PN Kediri menggelar sidang Gugatan Perdata Class Action, Rabu (25/2). Perkara tersebut, diregister dengan Nomor 2/Pdt.G/2026/PN Kdr.
Persidangan tersebut, dipimpin Khairul, S.H., M.H., sebagai Hakim Ketua dengan didampingi Emmy Haryono Saputro, S.H., M.H., dan Damar Kusuma Wardana, S.H., M.H., masing-masing Hakim Anggota.
Terpantau banyak pengunjung sidang yang menghadiri Gugatan Class Action atau perwakilan kelompok dimaksud.
Sebagai informasi perkara ini, diajukan 59 warga kelurahan Pojok Kota Kediri kepada Pemerintah Kota Kediri (Walikota dan Dinas Lingkungan Hidup, Kebersihan dan Pertamanan Kota Kediri) karena mengalami kerugian atau terdampak, akibat keberadaan TPA (Tempat Pembuangan Akhir) Klothok Kota Kediri.
Gugatan Class Action merupakan mekanisme hukum, di mana satu atau lebih individu mewakili kelompok besar yang memiliki kesamaan fakta, dasar hukum, dan tuntutan (ganti rugi) akibat kerugian serupa.
Pengajuan Gugatan Class Action berdasarkan PERMA No. 1 Tahun 2002. Tujuan gugatan tersebut, guna mengefisiensi biaya dan waktu, serta menghindari putusan yang bertentangan satu sama lain dalam perkara yang sama.
Sebelum perkara dilanjutkan dengan pembacaan gugatan, maka terdapat beberapa mekanisme awal yang wajib, sebagaimana PERMA Nomor 1 Tahun 2002.
Salah satunya, awal proses pemeriksaan persidangan, Majelis Hakim wajib memeriksa dan mempertimbangkan kriteria gugatan perwakilan kelompok sebagaimana yang dimaksud dalam Pasal 2 PERMA Nomor 1 Tahun 2022.

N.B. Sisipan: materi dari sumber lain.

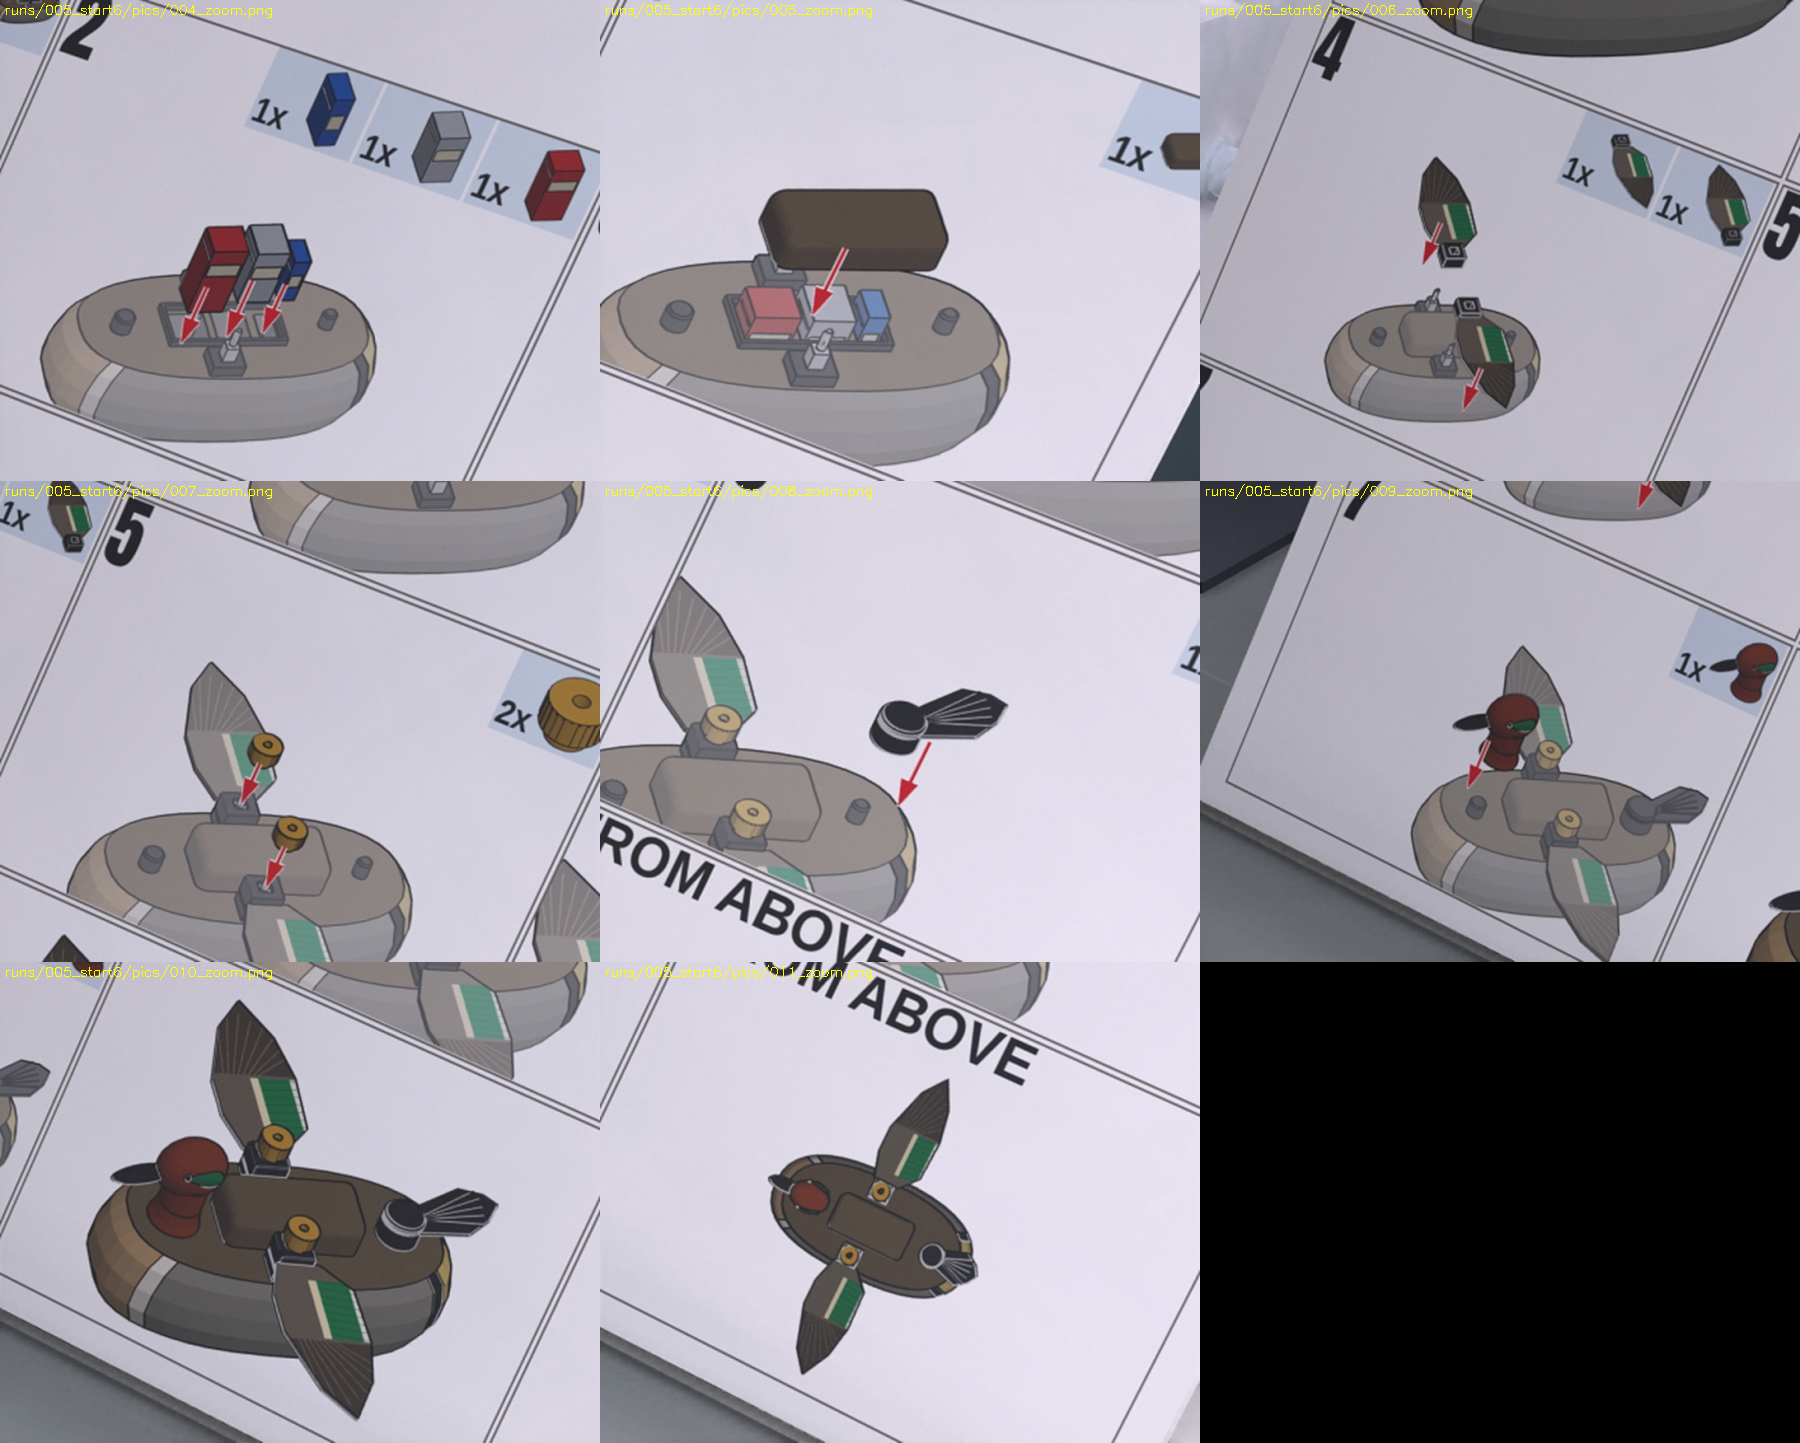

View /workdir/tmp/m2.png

Setelah pembuktian secukupnya dan mendengar tanggapan para pihak, maka pada persidangan tersebut Majelis Hakim Pengadilan Negeri Kediri menjatuhkan penetapan yang pada pokoknya menyatakan sah gugatan penggugat menggunakan Tata Cara Gugatan Perwakilan Kelompok (Class Action).
Pertimbangan Majelis Hakim, pada pokoknya berdasarkan Pasal 91 UU Nomor 32 Tahun 2009 tentang Perlindungan dan Pengelolaan Lingkungan Hidup (UU PPLH) jo UU Nomor 11 Tahun 2020 Tentang Cipta Kerja yang mengatur hak masyarakat untuk mengajukan gugatan perwakilan kelompok (Class Action).
Persidangan perkara ini, menarik perhatian publik karena berkaitan dengan keberadaan TPA (Tempat Pembuangan Akhir) Klothok Kota Kediri, yang dianggap merugikan warga sekitarnya.